La Diputación de Vizcaya tomará definitivamente las riendas para recaudar los 2,3 millones de euros pendientes de pago en el Ayuntamiento de Ondarroa debido al boicot radical a los impuestos locales. La gestora que dirige el Consistorio y la institución foral han cerrado en los últimos días un acuerdo para que la Hacienda foral -que gestiona, entre otros tributos, el IRPF y cuenta con una potente maquinaria administrativa- se encargue del cobro a los morosos, cuyo número se ha disparado desde la anulación de la candidatura que ANV presentó en ese municipio en las elecciones locales de 2007. El acuerdo, publicado ayer en el Boletín Oficial, entrará en vigor de manera inmediata y se renovará de forma automática cada año.
Con esta medida, la gestora, integrada por destacados miembros del PNV como la diputada de Cultura Josune Ariztondo, pretende superar la campaña de acoso puesta en marcha por la izquierda abertzale en 2003 en favor de la insumisión fiscal y que se ha incrementado desde los pasados comicios. Esa presión ya obligó al Ayuntamiento a renunciar a la contratación de una empresa que asumiese la gestión recaudatoria. Gesmunipal fue la única que presentó una propuesta para hacerse cargo de este servicio, pero las autoridades locales desistieron al advertir cómo el entorno radical agudizaba su acoso, difundía en Internet consignas a favor de la desobediencia civil e instaba a sus seguidores a colapsar con llamadas o escritos la sede de la compañía. Además, elevó el tono de las amenazas al presidente de la gestora, Félix Aranbarri, al que califica de «líder golpista» por encabezar ese órgano, creado tras la negativa de los electos de PNV y EA a tomar posesión de sus cargos por las coacciones de simpatizantes de ANV, que reclaman la alcaldía. Esta formación ampara tal exigencia en que los votos nulos -la opción que propugnaba al no poder concurrir a las urnas- fueron mayoría en Ondarroa.

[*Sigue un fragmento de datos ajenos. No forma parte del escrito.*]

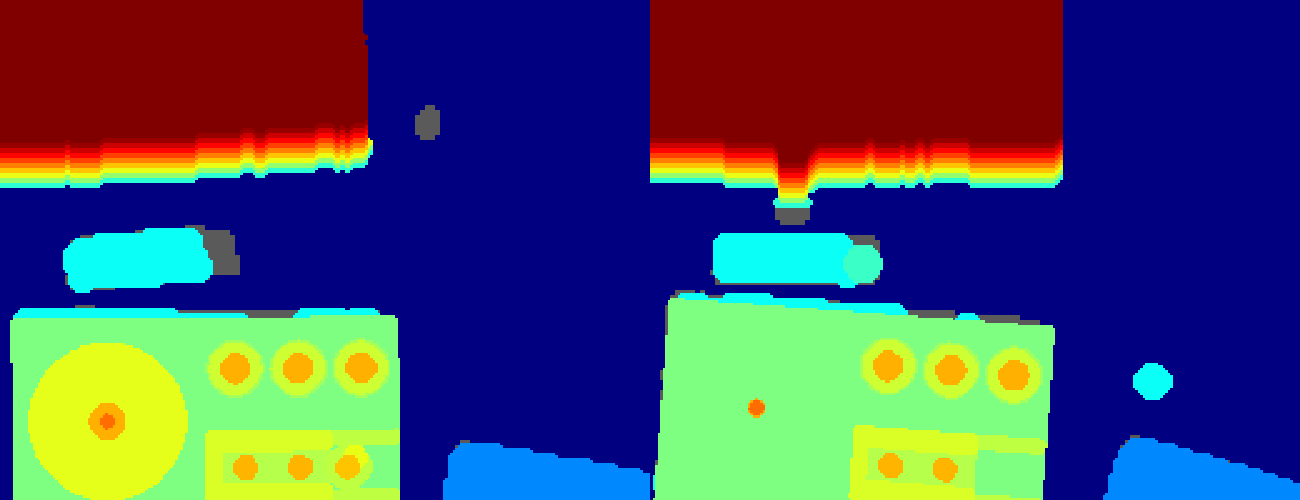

Los responsables municipales confían en que la Hacienda foral comience a reclamar a principios de 2009 las cantidades impagadas, después de revisar toda la documentación que le va a aportar el Consistorio. Reconocen, no obstante, que será difícil cobrar una parte de esos tributos, ya que el periodo para reclamar su abono ha prescrito. «Es un proceso bastante largo y complejo que se desarrollará de manera escalonada, empezando por los deudores más antiguos», explicó ayer Arambarri a este periódico.
«Agravio»
El regidor admitió que la insumisión fiscal ha tenido una repercusión directa en los fondos del Ayuntamiento, además de suponer un «agravio comparativo con el resto de los contribuyentes». Los gestores de Ondarroa no imputan toda la deuda a militantes de la izquierda abertzale, ya que algunos impagos se remontan a la legislatura en que el Consistorio estuvo en manos de HB, con Loren Arkotxa de alcalde.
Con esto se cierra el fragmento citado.